HT-PEM fuel cell performance is critically dependent on the full utilization of the cell active area of each single cell within the entire stack arrangement. The cell performance itself is governed by the local availability of hydrogen and air transported from the gas supply channels across the GDL towards the catalyst layers on the anode and cathode sides. On stack level, hydrogen and air supply to the individual cells is strongly determined by the flow distribution in the inlet manifolds and can considerably vary along the stack height. The differences in fuel and air supply not only result in performance variations along the individual cells in the stack but exert an even more critical impact on the various degradation processes determining stack lifetime. Accordingly, determination of the performance and degradation characteristics of entire stacks requires a comprehensive modelling and simulation approach, capable of reflecting the impact of hydrogen and air concentration inhomogeneities among the different cells in the stack on its overall performance and degradation characteristics.

3D short-stack model built from 20 single-cells; cathode channel temperature (left), bipolar-plate temperature (right)

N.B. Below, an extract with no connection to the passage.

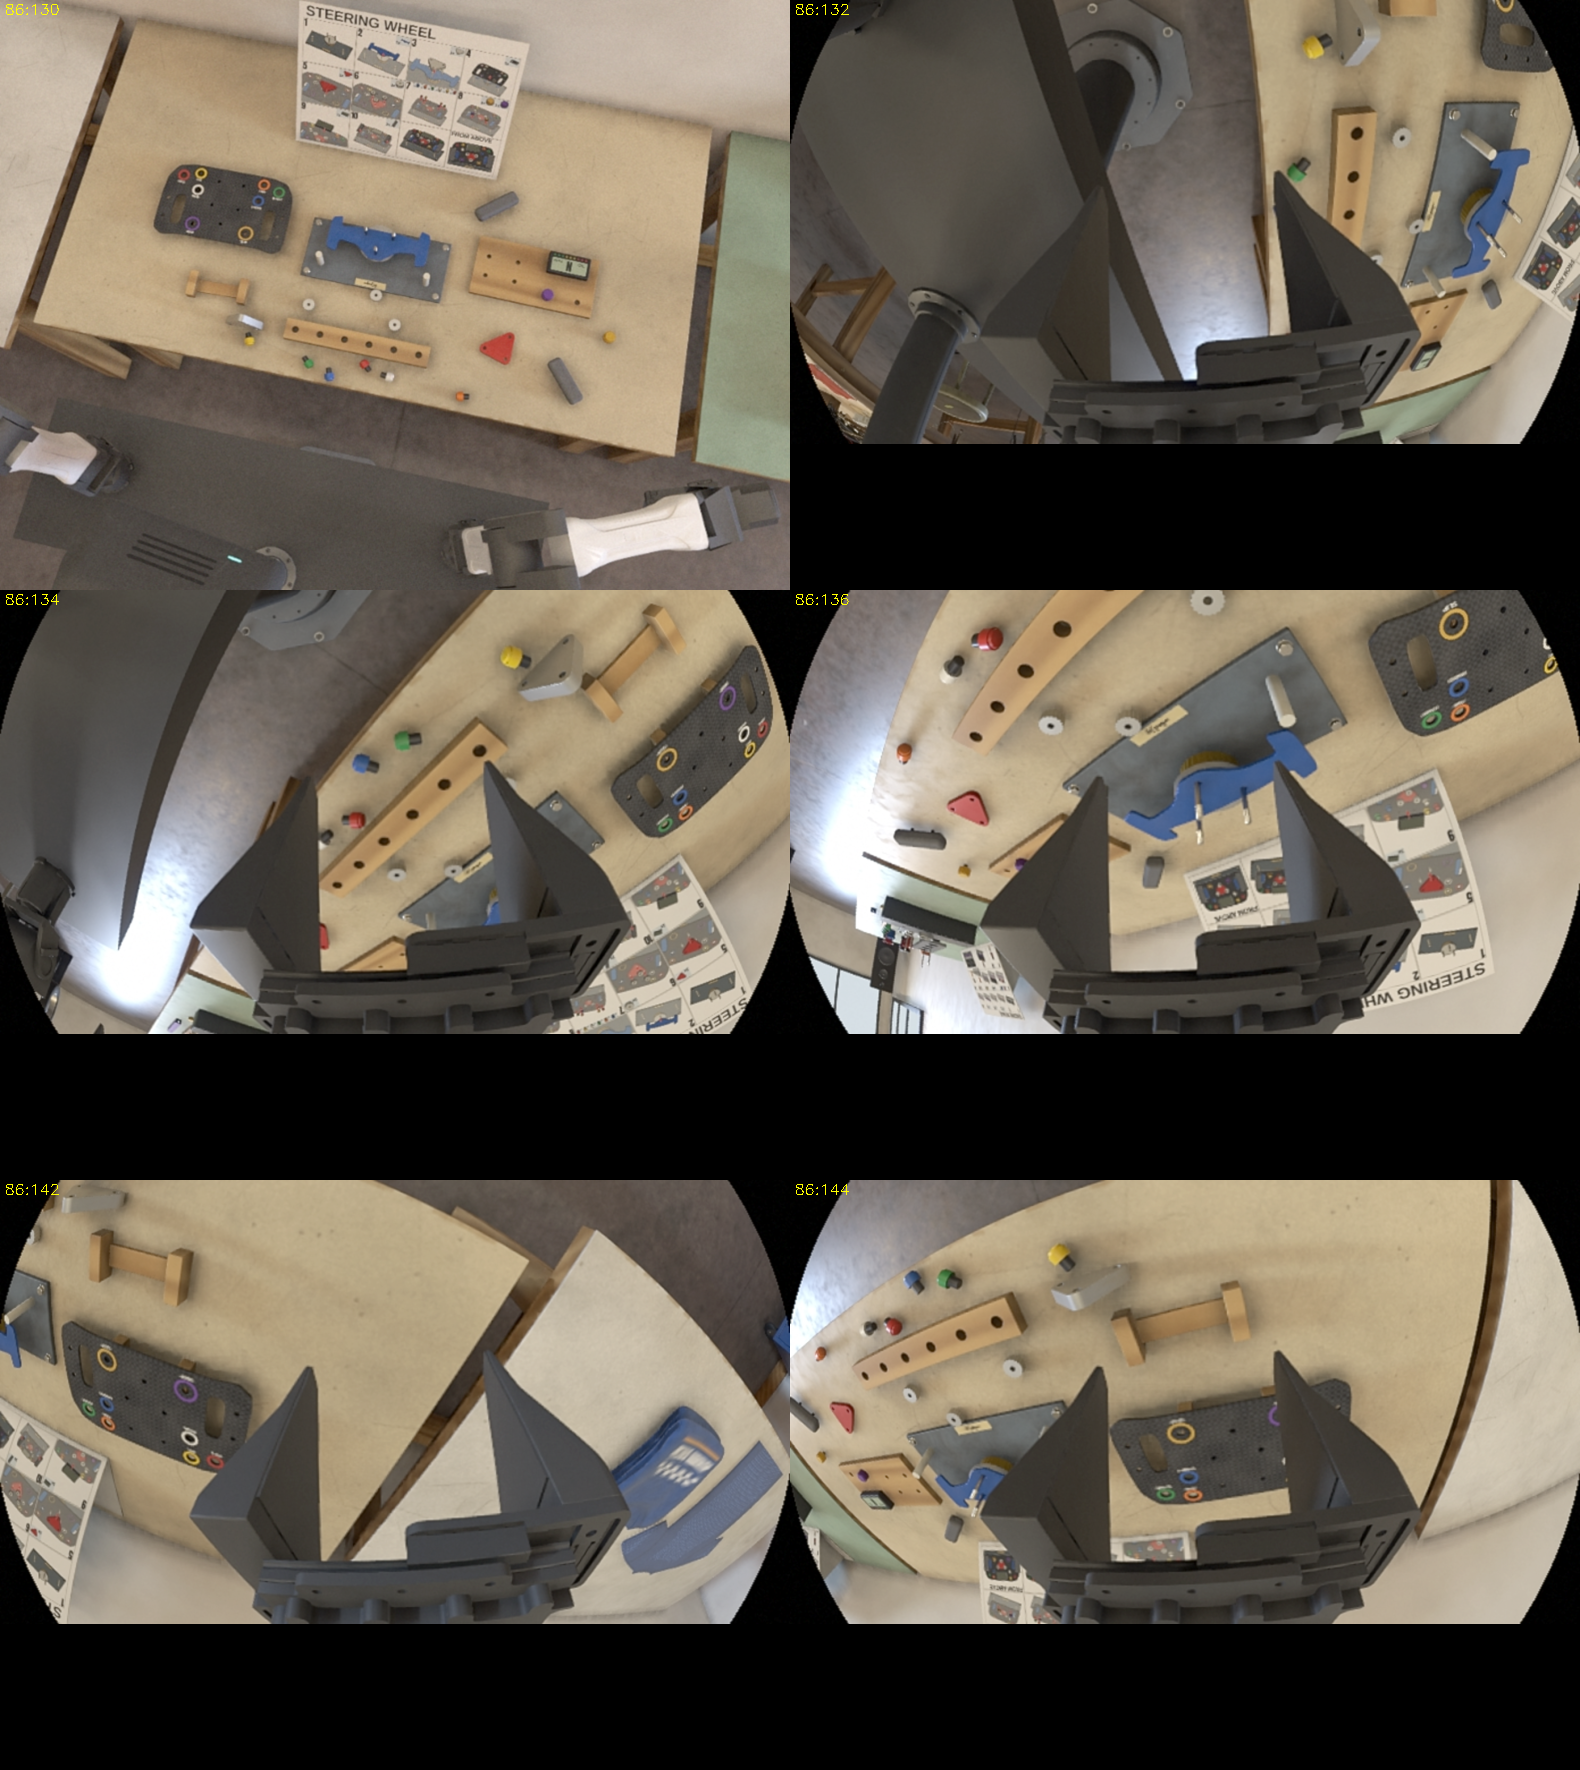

For this purpose, the HT-PEM fuel cell model of AVL FIRE™ M was extended towards a spatially resolved representation of the catalyst layer adopting an agglomerate approach to represent the coupled transport of heat, mass, charge and electrochemical reactions. Validation of the novel model was achieved by simulation of the performance characteristics of laboratory-scale unit-cells and comparison of the U-I characteristics with the experimentally obtained data provided by the project partners TU-Graz and ADVENT. Besides the integral polarization behavior, the application of the extended model provides detailed insight into cell-internal thermal, species transport and electrochemical conversion processes during quasi-stationary and dynamic operation which are usually very difficult or even impossible to measure.

To analyze and assess the impact of hydrogen and air supply characteristics on stack level, i.e. to identify and quantify potential media supply cell-to-cell variations, a simulation methodology was elaborated for fast and easy stack model generation based on single unit-cell models. Based on this methodology the hydrogen and air mass-flow rates and hence the related impact on individual cell performance and thermal characteristics can be analyzed virtually early in the development process without the need for a full stack hardware prototype.